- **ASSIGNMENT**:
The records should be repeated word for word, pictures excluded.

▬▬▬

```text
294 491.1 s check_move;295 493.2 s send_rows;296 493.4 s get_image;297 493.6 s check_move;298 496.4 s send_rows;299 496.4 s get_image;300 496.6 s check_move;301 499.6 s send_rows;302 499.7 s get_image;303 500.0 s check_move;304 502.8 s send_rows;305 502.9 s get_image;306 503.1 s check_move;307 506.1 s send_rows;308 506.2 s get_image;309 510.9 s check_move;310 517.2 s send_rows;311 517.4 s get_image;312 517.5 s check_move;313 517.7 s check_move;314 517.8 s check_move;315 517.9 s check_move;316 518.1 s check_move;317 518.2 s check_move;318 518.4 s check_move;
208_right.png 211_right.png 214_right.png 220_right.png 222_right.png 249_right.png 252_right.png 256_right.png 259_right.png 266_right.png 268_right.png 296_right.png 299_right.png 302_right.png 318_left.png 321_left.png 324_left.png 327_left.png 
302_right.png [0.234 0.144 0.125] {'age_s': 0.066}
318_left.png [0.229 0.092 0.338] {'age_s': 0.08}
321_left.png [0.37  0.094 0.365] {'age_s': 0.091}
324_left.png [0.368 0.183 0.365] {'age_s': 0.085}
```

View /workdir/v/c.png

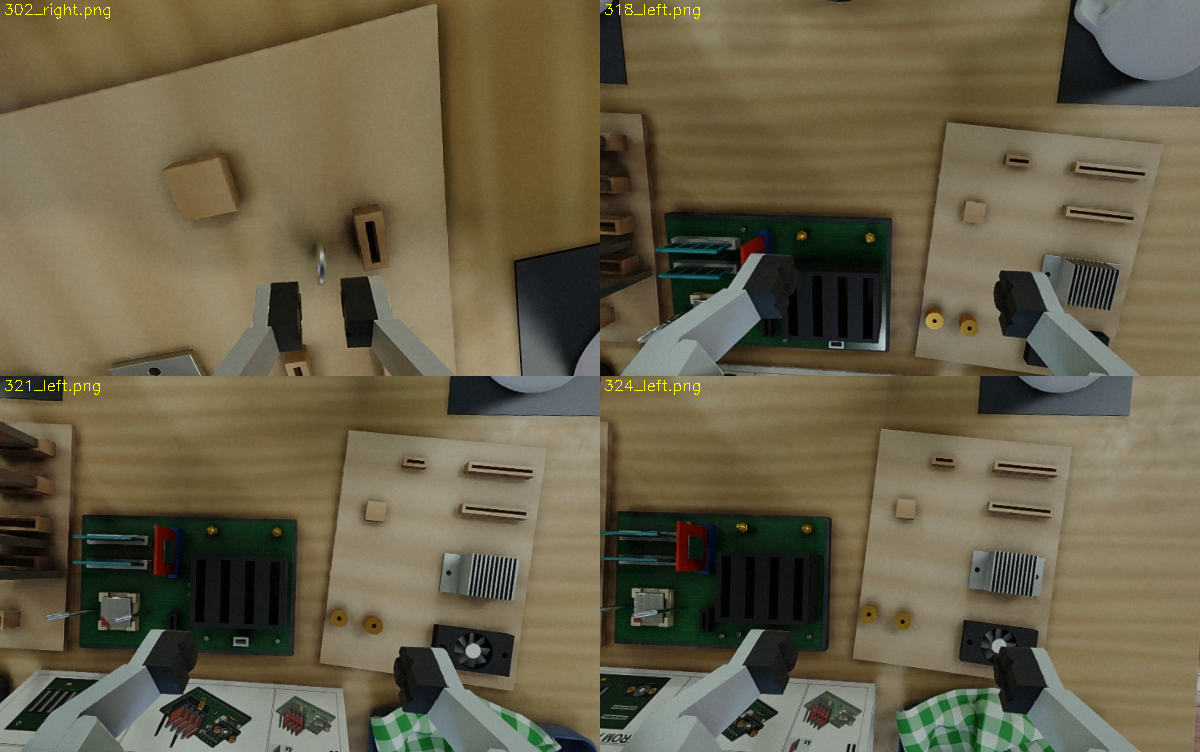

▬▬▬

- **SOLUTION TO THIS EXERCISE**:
```text
294 491.1 s check_move;295 493.2 s send_rows;296 493.4 s get_image;297 493.6 s check_move;298 496.4 s send_rows;299 496.4 s get_image;300 496.6 s check_move;301 499.6 s send_rows;302 499.7 s get_image;303 500.0 s check_move;304 502.8 s send_rows;305 502.9 s get_image;306 503.1 s check_move;307 506.1 s send_rows;308 506.2 s get_image;309 510.9 s check_move;310 517.2 s send_rows;311 517.4 s get_image;312 517.5 s check_move;313 517.7 s check_move;314 517.8 s check_move;315 517.9 s check_move;316 518.1 s check_move;317 518.2 s check_move;318 518.4 s check_move;
208_right.png 211_right.png 214_right.png 220_right.png 222_right.png 249_right.png 252_right.png 256_right.png 259_right.png 266_right.png 268_right.png 296_right.png 299_right.png 302_right.png 318_left.png 321_left.png 324_left.png 327_left.png 
302_right.png [0.234 0.144 0.125] {'age_s': 0.066}
318_left.png [0.229 0.092 0.338] {'age_s': 0.08}
321_left.png [0.37  0.094 0.365] {'age_s': 0.091}
324_left.png [0.368 0.183 0.365] {'age_s': 0.085}
```

View /workdir/v/c.png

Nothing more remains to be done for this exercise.